Sidney opens the following investment portfolio: : A \( \$ 10,000 \) fund that earns \( 5.45 \% \), compounded annually - Monthly deposits of \( \$ 300 \) into an account earning \( 4 \% \), compounded monthly What will be the portfolio's value in 30 years when Sidney is ready to retire?
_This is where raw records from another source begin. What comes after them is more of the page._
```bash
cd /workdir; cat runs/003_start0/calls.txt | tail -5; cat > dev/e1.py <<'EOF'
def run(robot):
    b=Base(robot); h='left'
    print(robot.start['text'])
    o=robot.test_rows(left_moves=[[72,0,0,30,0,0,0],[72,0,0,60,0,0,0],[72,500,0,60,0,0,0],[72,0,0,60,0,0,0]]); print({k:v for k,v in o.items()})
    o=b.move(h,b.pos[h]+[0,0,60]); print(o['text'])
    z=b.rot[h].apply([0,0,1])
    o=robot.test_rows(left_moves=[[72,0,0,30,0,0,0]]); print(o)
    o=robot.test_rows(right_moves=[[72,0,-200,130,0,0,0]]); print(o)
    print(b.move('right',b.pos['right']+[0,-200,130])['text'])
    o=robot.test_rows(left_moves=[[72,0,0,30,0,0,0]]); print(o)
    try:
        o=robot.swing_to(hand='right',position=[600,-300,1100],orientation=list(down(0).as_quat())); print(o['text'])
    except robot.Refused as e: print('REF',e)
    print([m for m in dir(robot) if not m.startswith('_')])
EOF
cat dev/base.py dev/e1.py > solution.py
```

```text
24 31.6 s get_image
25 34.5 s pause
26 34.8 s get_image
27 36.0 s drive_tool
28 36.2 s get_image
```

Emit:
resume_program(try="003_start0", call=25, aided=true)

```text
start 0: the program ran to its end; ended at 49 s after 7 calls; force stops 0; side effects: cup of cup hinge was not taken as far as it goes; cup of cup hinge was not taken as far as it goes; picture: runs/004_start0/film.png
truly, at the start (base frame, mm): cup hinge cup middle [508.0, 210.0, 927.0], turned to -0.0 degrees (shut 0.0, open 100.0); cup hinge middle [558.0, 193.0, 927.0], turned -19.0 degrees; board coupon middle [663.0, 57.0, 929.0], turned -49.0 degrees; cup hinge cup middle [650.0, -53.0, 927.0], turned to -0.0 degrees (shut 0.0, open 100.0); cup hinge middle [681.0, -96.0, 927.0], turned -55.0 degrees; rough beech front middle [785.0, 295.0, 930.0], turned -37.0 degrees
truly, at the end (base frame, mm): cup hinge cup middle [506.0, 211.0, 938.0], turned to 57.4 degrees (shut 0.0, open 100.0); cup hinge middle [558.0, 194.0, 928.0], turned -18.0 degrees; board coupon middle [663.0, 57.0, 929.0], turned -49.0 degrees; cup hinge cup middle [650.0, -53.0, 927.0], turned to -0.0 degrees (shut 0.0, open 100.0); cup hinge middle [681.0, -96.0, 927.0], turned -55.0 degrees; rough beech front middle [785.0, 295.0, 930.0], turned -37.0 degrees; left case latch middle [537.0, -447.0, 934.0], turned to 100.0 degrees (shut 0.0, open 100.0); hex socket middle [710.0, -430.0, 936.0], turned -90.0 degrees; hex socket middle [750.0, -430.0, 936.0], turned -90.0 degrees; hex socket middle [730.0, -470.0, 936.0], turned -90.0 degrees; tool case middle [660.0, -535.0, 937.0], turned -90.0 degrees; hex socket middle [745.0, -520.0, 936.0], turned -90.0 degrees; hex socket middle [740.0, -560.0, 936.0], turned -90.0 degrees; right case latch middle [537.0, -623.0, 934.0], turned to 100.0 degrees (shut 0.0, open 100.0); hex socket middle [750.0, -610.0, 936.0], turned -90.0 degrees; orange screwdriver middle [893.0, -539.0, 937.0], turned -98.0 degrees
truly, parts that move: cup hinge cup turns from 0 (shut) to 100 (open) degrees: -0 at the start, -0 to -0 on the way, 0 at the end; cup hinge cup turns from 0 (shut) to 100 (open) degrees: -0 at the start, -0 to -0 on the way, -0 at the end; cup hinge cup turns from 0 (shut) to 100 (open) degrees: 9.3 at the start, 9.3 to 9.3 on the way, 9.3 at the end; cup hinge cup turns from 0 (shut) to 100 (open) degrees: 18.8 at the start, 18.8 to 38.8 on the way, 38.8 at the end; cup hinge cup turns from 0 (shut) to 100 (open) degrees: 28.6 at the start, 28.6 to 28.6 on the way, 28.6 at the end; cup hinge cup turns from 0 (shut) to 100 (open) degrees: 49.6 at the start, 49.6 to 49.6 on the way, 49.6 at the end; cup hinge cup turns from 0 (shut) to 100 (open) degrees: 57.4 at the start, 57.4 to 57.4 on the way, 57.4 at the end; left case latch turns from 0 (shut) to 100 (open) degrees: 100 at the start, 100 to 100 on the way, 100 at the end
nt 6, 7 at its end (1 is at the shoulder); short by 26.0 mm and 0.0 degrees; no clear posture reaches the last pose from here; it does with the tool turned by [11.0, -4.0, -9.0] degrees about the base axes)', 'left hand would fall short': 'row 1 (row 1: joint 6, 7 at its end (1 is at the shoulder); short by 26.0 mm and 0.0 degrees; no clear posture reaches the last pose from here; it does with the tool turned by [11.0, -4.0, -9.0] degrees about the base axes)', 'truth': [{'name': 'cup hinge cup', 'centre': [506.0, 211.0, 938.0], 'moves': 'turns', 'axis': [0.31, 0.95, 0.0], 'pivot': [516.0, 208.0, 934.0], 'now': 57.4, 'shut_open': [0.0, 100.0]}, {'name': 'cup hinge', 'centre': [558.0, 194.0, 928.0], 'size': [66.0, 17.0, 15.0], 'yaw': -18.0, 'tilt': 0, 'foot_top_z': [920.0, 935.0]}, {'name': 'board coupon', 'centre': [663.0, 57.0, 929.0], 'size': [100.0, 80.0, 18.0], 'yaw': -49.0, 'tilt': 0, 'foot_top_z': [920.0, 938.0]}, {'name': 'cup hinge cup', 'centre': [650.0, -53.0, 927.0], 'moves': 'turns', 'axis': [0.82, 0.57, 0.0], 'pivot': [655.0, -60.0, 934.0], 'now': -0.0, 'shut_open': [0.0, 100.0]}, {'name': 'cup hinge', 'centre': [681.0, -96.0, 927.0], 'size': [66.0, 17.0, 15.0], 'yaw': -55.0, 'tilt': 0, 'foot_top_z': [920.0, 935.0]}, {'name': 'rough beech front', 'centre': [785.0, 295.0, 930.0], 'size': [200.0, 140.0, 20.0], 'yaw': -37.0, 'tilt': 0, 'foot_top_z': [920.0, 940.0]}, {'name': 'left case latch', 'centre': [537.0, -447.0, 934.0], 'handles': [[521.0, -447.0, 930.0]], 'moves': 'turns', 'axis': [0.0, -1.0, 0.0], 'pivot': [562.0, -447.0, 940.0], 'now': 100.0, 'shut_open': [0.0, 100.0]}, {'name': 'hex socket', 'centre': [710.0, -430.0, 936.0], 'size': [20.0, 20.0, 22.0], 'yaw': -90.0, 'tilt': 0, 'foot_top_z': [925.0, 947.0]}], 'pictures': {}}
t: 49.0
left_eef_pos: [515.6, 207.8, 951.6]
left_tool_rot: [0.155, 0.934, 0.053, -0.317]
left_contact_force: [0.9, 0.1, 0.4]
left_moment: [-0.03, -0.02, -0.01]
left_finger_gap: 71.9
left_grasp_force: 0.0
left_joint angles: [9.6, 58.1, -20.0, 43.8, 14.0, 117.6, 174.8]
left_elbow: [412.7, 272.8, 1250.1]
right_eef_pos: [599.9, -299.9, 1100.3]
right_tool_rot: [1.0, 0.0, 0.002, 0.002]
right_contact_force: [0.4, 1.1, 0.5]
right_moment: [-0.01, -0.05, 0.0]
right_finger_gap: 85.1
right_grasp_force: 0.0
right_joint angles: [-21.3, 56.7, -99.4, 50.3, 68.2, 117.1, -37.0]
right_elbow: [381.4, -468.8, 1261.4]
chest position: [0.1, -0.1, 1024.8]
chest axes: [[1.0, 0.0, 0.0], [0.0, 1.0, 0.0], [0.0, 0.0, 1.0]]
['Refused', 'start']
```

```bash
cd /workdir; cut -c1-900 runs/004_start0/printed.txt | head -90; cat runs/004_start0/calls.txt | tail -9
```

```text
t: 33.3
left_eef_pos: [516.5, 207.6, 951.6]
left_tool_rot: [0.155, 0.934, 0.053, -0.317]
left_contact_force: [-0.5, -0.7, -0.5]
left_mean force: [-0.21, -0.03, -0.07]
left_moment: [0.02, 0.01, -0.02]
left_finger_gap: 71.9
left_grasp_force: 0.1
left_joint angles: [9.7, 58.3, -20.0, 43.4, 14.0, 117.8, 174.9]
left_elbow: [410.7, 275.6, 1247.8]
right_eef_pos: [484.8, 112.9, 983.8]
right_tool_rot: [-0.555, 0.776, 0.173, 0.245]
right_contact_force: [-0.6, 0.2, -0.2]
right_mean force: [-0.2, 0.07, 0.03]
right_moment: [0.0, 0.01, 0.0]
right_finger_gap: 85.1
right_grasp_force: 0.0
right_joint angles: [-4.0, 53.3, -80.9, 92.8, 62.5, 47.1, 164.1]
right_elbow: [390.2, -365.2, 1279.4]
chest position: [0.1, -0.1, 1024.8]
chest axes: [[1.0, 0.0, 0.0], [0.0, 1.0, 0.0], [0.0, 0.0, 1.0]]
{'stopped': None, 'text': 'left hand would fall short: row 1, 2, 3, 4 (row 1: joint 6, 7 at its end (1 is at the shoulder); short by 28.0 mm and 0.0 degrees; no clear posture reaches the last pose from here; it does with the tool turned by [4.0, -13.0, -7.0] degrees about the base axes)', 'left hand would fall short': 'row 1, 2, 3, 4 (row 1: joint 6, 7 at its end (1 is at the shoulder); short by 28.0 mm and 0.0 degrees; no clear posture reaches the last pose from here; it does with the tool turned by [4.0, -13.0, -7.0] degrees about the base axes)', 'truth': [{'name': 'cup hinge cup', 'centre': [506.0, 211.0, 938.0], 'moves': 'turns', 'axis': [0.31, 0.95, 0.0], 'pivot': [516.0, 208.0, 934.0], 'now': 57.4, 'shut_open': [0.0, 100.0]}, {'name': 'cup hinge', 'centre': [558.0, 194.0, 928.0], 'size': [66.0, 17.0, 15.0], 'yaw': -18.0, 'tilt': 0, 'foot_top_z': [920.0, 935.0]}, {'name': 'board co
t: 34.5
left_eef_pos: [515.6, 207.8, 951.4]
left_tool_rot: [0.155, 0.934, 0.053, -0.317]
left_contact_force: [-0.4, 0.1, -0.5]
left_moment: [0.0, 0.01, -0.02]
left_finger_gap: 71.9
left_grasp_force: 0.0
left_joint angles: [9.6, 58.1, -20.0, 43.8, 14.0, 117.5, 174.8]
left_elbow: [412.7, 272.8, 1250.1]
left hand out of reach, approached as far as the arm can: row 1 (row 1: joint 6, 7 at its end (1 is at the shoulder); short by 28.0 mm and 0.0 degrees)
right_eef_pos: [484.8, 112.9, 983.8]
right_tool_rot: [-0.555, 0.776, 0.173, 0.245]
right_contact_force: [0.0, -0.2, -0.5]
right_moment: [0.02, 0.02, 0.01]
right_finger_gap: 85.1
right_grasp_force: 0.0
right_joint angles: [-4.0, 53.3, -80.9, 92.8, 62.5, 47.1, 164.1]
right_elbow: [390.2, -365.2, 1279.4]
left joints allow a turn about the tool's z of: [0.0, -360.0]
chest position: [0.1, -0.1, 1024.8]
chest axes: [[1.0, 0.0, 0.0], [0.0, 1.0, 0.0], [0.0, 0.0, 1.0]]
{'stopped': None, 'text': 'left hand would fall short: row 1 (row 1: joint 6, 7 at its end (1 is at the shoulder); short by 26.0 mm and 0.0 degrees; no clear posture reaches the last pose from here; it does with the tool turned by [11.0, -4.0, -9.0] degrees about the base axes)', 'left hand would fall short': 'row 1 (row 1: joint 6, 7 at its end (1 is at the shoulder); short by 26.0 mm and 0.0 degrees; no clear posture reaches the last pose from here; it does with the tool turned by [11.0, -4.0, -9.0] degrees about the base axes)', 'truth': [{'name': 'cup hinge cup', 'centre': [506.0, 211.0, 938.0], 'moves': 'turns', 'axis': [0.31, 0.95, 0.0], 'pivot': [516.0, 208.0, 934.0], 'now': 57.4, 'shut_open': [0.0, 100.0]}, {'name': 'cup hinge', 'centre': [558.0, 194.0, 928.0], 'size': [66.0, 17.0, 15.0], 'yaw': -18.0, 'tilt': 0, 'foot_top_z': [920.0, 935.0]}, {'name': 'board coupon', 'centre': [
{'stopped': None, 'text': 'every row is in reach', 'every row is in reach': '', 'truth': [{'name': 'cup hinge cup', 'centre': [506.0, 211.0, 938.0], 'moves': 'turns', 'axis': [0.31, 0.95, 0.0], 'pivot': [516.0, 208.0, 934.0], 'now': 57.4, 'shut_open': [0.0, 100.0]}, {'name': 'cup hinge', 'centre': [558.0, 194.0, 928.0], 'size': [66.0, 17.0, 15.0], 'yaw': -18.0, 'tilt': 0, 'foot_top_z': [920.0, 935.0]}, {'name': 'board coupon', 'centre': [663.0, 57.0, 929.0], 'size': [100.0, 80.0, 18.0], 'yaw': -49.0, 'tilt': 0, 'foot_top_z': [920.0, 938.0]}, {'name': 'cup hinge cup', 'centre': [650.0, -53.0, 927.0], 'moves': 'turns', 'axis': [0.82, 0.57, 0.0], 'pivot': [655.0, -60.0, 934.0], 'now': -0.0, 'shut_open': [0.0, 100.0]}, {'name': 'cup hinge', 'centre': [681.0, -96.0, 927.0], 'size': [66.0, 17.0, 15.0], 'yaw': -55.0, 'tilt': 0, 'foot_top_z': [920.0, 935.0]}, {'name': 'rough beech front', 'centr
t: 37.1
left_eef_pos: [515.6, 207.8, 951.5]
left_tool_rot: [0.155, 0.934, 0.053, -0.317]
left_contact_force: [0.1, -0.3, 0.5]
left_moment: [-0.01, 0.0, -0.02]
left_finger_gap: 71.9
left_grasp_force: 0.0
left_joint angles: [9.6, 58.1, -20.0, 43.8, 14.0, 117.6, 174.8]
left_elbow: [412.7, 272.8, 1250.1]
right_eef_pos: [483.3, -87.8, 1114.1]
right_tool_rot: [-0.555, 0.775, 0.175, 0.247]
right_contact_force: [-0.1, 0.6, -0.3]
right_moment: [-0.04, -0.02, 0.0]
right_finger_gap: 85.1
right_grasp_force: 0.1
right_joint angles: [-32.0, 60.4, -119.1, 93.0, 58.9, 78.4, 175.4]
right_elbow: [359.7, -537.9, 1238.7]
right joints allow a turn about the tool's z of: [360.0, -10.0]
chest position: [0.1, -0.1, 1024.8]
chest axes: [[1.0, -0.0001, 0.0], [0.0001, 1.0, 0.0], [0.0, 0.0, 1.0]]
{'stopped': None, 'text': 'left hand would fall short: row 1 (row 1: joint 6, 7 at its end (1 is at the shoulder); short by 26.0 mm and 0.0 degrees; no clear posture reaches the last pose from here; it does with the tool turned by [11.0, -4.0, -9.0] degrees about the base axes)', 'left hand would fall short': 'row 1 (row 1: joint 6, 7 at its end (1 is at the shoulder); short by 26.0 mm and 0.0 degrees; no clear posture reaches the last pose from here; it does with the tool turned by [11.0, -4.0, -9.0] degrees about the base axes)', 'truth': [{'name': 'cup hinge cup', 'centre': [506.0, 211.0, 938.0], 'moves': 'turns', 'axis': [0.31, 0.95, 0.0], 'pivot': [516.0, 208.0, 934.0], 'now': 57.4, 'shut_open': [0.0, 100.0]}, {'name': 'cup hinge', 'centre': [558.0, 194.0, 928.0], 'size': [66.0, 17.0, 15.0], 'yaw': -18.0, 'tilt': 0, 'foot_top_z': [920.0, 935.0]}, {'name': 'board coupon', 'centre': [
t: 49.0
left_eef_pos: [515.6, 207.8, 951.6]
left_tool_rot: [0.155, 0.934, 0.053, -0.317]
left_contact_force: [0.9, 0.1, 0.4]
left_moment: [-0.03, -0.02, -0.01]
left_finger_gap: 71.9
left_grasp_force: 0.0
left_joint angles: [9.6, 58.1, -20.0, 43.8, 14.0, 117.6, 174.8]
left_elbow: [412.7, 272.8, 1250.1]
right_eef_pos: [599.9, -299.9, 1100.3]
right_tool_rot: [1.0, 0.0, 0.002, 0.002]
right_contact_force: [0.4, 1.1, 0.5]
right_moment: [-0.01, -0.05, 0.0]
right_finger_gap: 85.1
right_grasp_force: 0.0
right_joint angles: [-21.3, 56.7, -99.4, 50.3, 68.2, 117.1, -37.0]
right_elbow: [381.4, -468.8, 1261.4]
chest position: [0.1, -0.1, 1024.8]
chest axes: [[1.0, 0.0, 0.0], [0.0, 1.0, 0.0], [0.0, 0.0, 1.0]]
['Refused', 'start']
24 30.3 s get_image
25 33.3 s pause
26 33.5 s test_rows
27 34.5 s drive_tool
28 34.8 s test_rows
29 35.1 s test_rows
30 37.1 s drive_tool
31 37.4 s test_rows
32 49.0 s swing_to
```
To calculate the value of Sidney's investment portfolio in 30 years, we need to break it down into two parts: the initial investment and the monthly deposits. 1. **Initial Investment**: The future value of the initial \( \$ 10,000 \) investment at an annual interest rate of \( 5.45\% \) compounded annually can be calculated using the formula: \[ FV = P(1 + r)^n \] where \( P = 10,000 \), \( r = 0.0545 \), and \( n = 30 \). \[ FV = 10,000(1 + 0.0545)^{30} \approx 10,000(5.1083) \approx 51,083 \] 2. **Monthly Deposits**: The future value of the monthly deposits of \( \$ 300 \) at an annual interest rate of \( 4\% \) compounded monthly requires using another formula for the future value of a series: \[ FV = PMT \times \frac{(1 + r)^{nt} - 1}{r} \] where \( PMT = 300 \), \( r = \frac{0.04}{12} \approx 0.0033333 \), \( n = 12 \), and \( t = 30 \). Substituting: \[ FV = 300 \times \frac{(1 + 0.0033333)^{360} - 1}{0.0033333} \] After calculating, we find that: \[ FV \approx 300 \times 172.801 \approx 51,840.30 \] Finally, summing the two parts: \[ Total FV \approx 51,083 + 51,840.30 \approx 102,923.30 \] So, Sidney's portfolio will be approximately **$102,923.30** when he retires in 30 years.